17 MAY 1975, Page 15

Medicine

A matter of bad faith

John Linklater

Two years ago The Spectator published an article* which accused the Government of deliberately lowering the standard of medical care in the NHS by employing a proportion of immigrant doctors whose training and competence were known to be far below the minimum level required in our own medical schools. These views attracted a certain amount of incredulous antagonism. At that time Sir Keith Joseph was setting up an independent inquiry under the Vice-Chancellor of the University of Bristol, Doctor A. WMerrison, specifically to report on these matters raised in The Spectator. The inquiry was triggered by the refusal of doctors to pay the General Medical Council a newly imposed annual fee for the right to remain on the medical register. but the underlying discontent was caused by a widespread feeling that the General Medical Council had utterly failed in its duty, and deserved no fee at all.

The Merrison Committee has now published its report** which comfirms and vindicates the original accusations made in these columns. It is well written, lucid and courageous. It accepts that without the support of doctors from underdeveloped countries, who are now entering Britain without examination at the rate of about 3,000 each year, the NHS would have collapsed long ago. It proves that a high proportion of the immigrant doctors are indeed trained to a standard that is far below the minimum requirement in British medical schools. One third of all hospital doctors are now iMmigrants while, in some grades such as senior house officers, the proportion is as high as two thirds. This disquietingly high dilution of skill allows the NHS to continue to function but at greatly reduced standards of efficiency and safety.

The General Medical Council is a statutory body set up as a result of the Medical Act of 1858 precisely to safeguard the public from substandard or unqualified medical practitioners. It operates by maintaining a register of doctors who can prove that they have achieved the required level of medical education. In its evidence to the Morrison Committee, the General Medical Council itself frankly admits that it

has been motivated by a wish not to embarrass the NHS. It concedes that it was influenced by medical manpower requirements of the NHS, to the extent that it compromised its statutory position as custodian of medical standards. This is simply another way of saying that government pressure to keep the NHS going at all costs — apart from paying doctors a realistic salary — caused the General Medical Council to betray the trust reposed in it by the public. Merrison points out that one of the consequences is that in the field of psychiatry, for example, where good communication between doctor and patient is the very essence of the diagnosis and treatment, some sixty per cent of the hospital specialist registrars are now immigrants. Of these, many speak inadequate English and hardly any of them share with their patients a common sociological, mythological, religious, ethical or moral background.

The Health Department, however, is quite unmoved by reason. It pleads justification, virtually asserting that the Health Department should be allowed to set its own medical standards, and implying that the standard of training in British medical schools is unnecessarily high. It has therefore, nominated representatives for the General Medical Council who will toe the government line thus, effectively, destroying the statutory safeguard which Parliament intended the General Medical Council to provide.
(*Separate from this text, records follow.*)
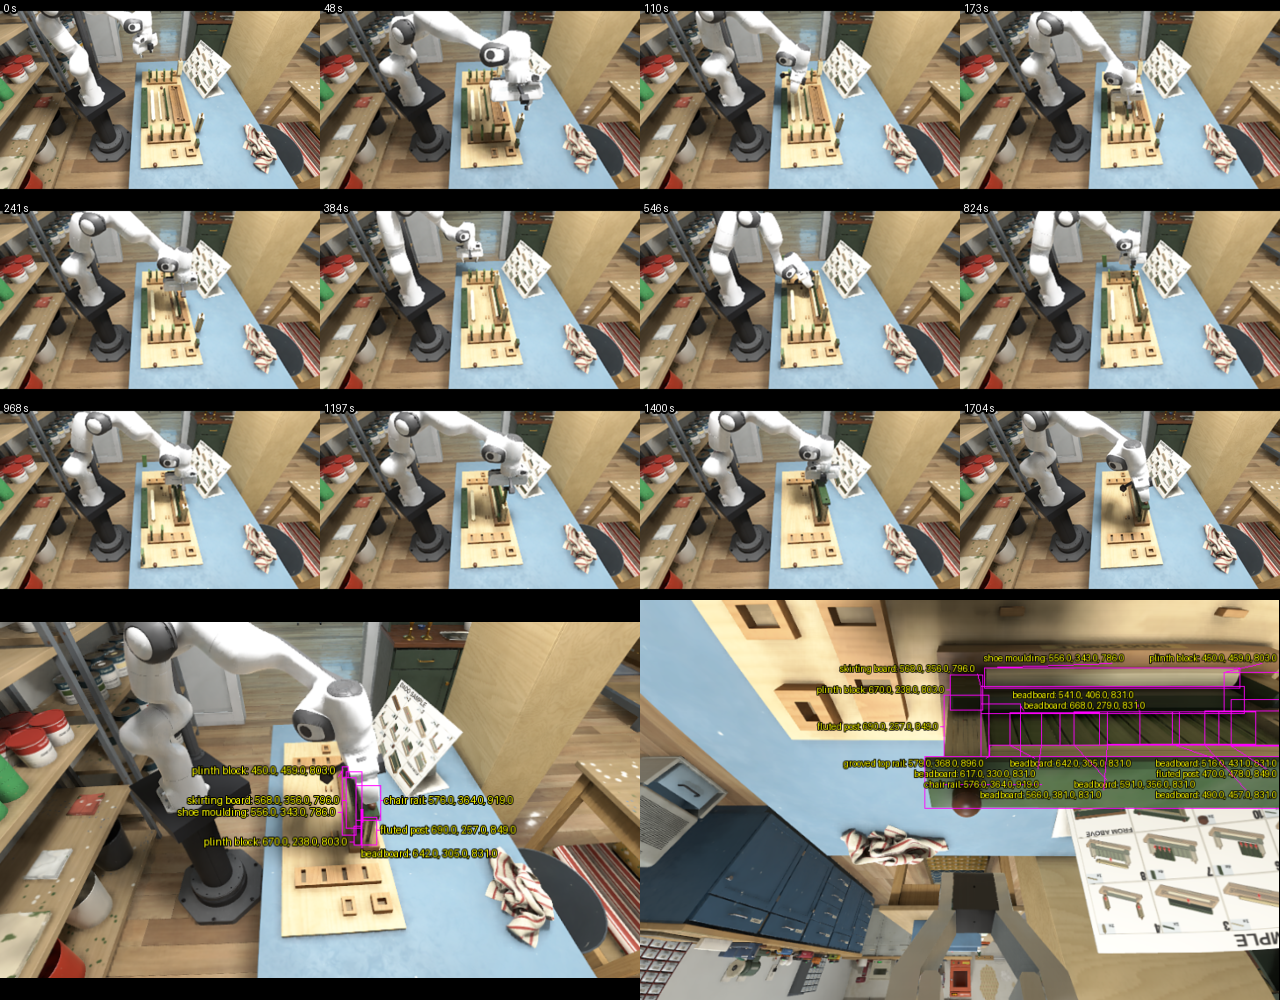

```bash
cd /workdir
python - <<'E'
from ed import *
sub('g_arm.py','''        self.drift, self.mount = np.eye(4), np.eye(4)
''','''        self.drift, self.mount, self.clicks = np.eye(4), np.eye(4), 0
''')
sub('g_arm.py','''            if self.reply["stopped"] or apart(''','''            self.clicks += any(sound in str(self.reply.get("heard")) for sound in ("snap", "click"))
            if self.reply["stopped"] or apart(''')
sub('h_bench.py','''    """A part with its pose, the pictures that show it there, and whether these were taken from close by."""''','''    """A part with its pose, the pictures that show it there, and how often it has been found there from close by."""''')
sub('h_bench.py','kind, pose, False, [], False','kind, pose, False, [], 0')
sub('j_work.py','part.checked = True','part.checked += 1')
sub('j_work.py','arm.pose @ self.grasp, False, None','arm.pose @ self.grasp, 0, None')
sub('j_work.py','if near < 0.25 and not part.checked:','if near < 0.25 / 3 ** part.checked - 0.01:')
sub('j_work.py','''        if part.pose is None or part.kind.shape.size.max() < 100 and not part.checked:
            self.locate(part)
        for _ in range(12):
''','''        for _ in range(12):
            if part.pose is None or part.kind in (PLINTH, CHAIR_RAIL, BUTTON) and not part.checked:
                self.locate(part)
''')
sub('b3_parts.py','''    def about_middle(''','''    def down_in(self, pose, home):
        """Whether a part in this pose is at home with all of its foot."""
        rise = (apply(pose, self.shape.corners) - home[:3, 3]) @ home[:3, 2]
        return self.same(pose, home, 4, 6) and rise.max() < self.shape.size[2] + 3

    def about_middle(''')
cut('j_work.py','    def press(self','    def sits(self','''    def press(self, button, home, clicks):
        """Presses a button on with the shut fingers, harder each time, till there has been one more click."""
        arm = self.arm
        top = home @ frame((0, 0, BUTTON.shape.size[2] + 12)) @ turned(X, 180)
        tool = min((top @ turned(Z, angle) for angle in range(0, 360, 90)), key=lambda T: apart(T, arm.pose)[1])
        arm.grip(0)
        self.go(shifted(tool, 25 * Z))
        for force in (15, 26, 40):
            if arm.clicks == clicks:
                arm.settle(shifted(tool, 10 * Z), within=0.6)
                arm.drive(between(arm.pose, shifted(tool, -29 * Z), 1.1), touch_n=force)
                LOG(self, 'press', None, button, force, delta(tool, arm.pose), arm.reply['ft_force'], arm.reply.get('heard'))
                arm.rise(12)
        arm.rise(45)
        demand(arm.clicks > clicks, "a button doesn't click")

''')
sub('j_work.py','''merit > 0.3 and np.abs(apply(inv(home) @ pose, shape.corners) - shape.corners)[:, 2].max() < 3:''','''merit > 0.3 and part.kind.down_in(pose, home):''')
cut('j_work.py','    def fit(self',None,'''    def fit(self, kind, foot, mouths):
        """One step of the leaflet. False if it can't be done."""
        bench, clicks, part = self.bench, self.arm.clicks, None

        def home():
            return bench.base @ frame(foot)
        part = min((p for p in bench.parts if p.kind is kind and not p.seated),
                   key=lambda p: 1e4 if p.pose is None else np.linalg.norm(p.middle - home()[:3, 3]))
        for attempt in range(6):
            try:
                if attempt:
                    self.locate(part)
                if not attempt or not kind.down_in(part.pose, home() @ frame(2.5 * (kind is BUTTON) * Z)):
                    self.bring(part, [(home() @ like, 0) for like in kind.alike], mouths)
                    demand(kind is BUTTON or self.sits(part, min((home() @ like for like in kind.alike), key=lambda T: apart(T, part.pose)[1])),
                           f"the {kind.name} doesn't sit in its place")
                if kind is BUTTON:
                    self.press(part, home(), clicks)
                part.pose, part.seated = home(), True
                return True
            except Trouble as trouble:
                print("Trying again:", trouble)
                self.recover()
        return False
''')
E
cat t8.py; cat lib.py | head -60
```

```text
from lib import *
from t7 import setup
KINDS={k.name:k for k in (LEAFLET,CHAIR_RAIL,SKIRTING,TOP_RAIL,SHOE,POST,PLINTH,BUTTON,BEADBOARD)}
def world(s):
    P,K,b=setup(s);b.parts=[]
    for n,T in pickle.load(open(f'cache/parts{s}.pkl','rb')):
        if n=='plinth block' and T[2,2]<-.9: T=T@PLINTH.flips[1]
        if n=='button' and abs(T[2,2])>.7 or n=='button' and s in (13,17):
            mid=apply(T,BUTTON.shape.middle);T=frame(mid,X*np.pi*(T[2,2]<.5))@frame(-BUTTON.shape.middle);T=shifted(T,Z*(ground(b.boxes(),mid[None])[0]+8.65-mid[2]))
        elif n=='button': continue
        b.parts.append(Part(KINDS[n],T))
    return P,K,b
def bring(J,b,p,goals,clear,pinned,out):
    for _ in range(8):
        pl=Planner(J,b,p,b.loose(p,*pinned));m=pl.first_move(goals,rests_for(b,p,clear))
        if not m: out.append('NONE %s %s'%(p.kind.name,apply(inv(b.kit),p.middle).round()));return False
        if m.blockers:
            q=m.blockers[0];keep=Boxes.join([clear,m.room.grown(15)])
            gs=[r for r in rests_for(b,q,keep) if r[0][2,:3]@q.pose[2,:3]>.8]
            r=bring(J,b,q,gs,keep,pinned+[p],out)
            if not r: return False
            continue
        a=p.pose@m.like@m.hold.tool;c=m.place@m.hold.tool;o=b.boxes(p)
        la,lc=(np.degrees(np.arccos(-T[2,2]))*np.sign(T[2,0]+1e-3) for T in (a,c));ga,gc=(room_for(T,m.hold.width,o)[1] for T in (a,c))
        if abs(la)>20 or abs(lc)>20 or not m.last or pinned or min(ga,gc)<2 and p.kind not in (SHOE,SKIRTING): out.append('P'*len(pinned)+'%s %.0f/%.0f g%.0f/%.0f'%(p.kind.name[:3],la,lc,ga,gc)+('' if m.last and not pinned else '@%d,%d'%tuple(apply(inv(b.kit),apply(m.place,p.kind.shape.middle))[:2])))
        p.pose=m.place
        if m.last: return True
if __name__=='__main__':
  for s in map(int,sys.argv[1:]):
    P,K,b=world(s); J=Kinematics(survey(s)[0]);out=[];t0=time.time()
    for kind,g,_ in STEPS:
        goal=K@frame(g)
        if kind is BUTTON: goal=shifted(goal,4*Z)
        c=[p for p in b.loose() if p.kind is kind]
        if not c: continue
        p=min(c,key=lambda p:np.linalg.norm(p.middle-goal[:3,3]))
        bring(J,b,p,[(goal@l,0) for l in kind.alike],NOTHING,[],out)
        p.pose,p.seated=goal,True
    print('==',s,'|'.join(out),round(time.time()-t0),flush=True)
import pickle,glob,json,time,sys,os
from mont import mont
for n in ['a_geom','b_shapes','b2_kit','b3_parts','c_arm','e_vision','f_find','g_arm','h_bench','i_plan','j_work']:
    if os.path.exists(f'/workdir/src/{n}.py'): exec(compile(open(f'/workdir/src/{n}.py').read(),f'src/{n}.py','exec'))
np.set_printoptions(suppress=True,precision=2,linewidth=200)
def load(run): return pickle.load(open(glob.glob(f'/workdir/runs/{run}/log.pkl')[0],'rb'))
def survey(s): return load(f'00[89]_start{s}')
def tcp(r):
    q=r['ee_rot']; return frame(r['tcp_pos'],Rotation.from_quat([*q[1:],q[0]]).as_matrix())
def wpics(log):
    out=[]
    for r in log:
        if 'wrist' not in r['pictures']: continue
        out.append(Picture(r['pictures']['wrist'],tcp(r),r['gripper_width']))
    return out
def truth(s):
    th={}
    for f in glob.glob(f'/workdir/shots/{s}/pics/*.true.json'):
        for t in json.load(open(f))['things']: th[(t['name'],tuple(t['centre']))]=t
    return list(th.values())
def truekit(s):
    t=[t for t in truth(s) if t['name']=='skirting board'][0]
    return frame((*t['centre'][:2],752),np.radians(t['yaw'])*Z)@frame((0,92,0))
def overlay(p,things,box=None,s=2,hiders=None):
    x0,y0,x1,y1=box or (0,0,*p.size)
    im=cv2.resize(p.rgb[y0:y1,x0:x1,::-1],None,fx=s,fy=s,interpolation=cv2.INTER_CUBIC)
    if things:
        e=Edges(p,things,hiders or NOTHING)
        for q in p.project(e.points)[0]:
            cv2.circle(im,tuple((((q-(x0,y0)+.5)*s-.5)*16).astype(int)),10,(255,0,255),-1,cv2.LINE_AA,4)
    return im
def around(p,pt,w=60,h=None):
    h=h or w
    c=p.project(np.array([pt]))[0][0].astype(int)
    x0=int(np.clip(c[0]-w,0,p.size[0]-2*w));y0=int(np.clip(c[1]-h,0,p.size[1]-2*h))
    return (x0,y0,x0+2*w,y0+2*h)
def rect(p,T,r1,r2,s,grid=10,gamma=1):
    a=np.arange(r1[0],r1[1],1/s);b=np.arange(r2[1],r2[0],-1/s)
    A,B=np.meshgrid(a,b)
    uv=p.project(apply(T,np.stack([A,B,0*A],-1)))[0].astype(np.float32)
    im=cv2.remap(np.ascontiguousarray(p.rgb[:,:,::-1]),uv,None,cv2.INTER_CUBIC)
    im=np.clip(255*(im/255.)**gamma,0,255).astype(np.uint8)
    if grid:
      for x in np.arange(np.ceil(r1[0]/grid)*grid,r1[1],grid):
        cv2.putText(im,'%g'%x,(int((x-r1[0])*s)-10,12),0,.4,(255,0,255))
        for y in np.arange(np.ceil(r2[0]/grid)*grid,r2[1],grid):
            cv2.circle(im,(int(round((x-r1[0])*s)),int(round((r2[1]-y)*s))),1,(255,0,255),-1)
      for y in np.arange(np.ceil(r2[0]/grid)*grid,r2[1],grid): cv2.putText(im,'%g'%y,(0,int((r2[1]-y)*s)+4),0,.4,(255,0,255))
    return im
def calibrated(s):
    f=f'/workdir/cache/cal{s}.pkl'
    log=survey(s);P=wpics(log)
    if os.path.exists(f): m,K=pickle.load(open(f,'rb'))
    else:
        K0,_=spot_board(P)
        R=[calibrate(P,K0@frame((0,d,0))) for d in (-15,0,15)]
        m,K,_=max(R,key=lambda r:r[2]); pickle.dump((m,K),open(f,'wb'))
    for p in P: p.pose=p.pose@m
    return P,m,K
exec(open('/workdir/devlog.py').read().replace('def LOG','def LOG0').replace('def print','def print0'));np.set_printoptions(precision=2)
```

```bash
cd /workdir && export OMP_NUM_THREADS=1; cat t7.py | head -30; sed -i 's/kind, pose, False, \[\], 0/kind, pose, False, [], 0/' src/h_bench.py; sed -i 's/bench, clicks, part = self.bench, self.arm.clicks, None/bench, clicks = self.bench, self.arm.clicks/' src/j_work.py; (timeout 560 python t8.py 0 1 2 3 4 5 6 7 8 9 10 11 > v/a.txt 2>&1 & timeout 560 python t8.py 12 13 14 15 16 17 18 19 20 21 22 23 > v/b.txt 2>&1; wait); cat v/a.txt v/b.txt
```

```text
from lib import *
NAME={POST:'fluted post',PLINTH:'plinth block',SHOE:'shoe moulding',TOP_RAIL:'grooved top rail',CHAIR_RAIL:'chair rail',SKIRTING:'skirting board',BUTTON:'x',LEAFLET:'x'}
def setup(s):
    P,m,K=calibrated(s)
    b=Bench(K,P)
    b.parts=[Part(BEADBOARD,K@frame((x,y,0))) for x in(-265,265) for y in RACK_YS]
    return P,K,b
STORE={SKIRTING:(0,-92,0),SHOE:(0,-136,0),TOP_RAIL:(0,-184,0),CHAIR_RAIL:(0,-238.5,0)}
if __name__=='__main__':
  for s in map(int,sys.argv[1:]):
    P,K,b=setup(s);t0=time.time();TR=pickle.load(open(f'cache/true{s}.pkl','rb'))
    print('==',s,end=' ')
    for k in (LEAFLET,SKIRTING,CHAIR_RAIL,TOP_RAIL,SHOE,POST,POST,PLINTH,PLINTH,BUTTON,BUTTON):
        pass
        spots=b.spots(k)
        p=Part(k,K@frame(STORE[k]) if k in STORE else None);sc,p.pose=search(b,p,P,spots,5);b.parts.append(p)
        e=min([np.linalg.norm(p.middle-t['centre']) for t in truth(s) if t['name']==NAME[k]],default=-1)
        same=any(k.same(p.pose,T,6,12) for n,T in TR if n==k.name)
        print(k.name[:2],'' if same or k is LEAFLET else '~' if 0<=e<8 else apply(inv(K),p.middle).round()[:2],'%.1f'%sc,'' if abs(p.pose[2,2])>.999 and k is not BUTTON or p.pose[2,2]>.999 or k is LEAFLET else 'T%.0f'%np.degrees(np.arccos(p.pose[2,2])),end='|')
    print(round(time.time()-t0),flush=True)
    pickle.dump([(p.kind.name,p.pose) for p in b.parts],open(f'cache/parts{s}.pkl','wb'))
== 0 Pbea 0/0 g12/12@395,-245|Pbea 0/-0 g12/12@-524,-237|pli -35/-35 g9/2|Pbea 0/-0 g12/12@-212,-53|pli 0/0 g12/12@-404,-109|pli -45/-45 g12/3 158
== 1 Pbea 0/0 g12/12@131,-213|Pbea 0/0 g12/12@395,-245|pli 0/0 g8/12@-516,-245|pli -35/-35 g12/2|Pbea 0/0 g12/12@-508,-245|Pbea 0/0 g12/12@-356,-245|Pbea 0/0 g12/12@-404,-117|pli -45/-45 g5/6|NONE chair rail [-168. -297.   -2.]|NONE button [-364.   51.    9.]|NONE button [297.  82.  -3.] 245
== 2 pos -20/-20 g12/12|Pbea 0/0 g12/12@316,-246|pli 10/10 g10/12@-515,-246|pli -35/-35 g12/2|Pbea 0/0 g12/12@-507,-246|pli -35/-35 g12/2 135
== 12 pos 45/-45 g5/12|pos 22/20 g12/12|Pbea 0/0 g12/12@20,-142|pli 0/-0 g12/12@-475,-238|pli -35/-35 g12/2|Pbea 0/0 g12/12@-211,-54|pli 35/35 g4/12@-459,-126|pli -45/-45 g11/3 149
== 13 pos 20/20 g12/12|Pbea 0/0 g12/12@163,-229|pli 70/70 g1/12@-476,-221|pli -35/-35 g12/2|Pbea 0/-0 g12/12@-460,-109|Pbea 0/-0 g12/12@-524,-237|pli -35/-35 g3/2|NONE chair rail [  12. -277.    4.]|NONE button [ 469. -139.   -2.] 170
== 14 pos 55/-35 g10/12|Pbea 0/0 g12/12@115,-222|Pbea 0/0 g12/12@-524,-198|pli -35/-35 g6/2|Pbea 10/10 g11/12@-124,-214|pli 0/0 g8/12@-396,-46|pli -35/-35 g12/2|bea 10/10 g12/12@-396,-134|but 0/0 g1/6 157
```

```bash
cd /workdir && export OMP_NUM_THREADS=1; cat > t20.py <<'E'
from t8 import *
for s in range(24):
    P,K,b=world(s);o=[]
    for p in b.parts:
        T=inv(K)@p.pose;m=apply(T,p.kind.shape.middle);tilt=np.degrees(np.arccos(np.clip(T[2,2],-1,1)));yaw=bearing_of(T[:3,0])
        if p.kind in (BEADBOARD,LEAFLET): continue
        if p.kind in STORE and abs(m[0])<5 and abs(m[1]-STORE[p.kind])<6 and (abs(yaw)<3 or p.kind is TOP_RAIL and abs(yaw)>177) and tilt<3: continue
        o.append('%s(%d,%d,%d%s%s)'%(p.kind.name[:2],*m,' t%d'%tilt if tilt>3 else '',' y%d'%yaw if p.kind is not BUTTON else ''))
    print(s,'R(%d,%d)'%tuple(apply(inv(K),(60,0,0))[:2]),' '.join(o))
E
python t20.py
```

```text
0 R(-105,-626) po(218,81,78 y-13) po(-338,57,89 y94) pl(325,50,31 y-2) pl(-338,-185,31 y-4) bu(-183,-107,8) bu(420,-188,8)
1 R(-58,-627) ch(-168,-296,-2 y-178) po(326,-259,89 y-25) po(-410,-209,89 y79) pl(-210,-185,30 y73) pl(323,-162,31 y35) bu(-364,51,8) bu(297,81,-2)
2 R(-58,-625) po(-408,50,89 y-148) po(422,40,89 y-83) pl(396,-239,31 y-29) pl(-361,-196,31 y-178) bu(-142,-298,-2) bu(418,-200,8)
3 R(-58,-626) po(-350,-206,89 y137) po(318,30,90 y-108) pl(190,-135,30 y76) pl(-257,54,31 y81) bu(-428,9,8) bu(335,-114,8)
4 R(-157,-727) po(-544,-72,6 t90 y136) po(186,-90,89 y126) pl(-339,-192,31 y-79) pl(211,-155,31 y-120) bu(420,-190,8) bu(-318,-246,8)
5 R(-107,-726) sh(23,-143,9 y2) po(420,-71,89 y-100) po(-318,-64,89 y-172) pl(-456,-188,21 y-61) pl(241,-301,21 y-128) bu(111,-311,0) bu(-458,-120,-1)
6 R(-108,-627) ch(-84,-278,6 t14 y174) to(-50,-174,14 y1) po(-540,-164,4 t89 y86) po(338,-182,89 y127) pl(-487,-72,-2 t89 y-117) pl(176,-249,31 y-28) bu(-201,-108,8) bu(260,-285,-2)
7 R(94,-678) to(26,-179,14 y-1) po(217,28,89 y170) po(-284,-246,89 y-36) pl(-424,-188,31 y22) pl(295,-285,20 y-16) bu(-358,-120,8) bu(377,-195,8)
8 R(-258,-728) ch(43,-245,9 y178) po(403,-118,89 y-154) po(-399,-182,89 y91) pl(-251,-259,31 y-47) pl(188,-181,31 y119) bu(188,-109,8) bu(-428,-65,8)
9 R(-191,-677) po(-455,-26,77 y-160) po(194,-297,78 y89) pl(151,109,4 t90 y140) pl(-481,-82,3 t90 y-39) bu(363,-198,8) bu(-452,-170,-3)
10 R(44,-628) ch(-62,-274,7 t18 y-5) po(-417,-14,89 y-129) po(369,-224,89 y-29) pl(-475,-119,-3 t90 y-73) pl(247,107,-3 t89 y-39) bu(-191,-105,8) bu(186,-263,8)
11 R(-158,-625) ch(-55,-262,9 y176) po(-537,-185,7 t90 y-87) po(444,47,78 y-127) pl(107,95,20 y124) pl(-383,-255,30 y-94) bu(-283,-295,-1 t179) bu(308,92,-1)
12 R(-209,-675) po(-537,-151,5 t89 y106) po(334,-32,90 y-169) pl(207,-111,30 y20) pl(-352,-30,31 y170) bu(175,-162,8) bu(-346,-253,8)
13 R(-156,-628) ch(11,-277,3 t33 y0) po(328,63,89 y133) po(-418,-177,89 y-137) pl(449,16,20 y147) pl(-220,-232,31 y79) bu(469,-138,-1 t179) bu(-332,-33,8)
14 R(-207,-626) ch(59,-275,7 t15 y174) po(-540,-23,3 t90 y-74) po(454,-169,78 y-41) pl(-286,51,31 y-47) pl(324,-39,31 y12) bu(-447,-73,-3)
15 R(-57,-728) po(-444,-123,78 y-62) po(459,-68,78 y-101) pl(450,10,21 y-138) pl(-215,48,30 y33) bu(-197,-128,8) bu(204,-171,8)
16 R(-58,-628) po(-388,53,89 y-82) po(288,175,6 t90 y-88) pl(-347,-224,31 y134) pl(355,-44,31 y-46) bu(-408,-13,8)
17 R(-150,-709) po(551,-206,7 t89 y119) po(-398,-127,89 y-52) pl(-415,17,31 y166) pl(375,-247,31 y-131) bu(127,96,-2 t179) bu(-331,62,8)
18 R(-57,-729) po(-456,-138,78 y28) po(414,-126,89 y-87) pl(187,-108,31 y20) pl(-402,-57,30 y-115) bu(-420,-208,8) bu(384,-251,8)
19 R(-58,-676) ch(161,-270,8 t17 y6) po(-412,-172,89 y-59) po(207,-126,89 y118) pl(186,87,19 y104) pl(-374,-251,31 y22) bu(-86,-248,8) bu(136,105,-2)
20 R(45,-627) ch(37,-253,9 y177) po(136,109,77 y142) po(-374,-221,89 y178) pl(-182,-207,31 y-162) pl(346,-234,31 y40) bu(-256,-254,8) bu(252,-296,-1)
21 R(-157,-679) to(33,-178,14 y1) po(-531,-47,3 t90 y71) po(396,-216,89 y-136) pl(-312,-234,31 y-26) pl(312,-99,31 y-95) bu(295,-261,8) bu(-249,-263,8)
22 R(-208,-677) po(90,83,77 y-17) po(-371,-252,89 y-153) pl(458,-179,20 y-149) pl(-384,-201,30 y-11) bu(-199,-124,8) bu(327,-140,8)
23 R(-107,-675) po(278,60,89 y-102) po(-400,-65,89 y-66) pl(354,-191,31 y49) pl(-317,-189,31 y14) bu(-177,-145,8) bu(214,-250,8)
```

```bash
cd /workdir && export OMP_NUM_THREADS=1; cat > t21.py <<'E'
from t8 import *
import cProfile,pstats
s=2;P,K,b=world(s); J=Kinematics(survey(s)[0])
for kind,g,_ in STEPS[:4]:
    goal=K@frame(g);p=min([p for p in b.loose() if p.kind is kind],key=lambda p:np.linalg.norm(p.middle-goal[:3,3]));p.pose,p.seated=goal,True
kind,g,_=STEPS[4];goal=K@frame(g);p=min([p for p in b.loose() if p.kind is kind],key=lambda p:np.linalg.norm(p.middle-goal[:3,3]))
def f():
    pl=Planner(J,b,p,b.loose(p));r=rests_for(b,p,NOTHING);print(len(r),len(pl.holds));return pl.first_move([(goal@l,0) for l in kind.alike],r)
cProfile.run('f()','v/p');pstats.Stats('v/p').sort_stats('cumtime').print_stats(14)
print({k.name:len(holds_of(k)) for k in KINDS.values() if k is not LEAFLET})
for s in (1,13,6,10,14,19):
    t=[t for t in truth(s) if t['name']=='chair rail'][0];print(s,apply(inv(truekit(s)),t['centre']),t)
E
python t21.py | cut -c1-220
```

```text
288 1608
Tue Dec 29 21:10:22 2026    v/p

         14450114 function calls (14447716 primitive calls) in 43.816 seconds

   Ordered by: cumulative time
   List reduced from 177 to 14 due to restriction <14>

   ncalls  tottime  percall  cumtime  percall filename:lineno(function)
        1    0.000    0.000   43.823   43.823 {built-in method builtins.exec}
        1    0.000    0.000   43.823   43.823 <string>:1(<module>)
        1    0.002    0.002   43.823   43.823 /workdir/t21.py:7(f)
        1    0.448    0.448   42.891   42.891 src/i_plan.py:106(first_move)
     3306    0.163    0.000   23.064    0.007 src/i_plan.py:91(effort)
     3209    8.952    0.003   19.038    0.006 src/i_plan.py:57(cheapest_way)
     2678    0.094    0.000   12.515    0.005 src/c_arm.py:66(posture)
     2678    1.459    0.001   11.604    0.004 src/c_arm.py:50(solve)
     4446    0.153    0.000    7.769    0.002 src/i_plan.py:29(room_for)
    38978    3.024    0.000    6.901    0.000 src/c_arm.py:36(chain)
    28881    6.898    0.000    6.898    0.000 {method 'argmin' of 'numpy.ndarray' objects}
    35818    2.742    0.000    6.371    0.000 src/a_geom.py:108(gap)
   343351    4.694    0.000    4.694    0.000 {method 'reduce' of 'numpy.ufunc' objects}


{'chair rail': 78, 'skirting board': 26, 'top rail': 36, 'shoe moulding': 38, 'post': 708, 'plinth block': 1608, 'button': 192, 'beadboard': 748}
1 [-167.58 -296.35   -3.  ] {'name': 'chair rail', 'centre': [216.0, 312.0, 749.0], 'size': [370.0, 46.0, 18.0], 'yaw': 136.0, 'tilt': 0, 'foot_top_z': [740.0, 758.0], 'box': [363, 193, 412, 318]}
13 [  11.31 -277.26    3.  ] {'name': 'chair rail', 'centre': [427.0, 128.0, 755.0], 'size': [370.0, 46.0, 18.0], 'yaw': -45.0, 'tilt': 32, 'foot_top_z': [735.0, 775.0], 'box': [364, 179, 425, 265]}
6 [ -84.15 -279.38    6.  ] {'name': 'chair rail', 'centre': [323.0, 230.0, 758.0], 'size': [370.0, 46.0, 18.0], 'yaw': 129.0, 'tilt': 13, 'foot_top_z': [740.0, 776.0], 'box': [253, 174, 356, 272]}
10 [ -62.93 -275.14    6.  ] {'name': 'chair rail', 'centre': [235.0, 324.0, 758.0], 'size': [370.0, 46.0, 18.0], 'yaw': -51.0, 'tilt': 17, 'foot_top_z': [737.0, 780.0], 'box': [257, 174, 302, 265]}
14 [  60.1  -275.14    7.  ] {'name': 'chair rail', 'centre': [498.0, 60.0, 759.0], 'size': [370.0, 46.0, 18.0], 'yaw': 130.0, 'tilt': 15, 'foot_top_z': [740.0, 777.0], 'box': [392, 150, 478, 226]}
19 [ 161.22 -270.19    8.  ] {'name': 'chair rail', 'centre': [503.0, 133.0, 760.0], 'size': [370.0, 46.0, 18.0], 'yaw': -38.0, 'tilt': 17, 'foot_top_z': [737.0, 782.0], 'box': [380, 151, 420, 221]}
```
Sly, cynical dictatorship of this sort recalls the way in which Barbara Castle disposes of pay beds without a parliamentary debate, simply by egging on the unions, and over-rules the law governing age of consent by a simple edict. The Merrison report certainly explains why doctors feel that it is an impertinence for the General Medical Council to impose an annual fee to support a medical register which no longer has any real meaning, and why several hundred British trained doctors leave this country each year in disgust, disenchantment and despair. It is most gratifying that the Merrison committee has now spoken out clearly on behalf of sanity and stability, redefining the role of the General Medical Council as an independent custodian of the standards of medical skill and integrity, and divorcing this entirely from the role of the NHS as provider of medical services. We do not yet know what Barbara Castle really

thinks about the Merrison report, but the chances are that it will require some more impartial, more honest and less embittered, less prejudiced, successor to implement it. If such a successor then has the guts to reduce the load on the average general practitioner by charging a universal consultation fee for the first consultation in any illness, the way will be open to pay the general practitioner for work actually done, at a rate that is properly related to his long training, his long hours of duty and his responsibility for life and death. This will take the intolerable strain off the hospital services and consultants will once again become the respected elders of the profession. The standard of medical care will rise and the NHS will once again become the envy of the world.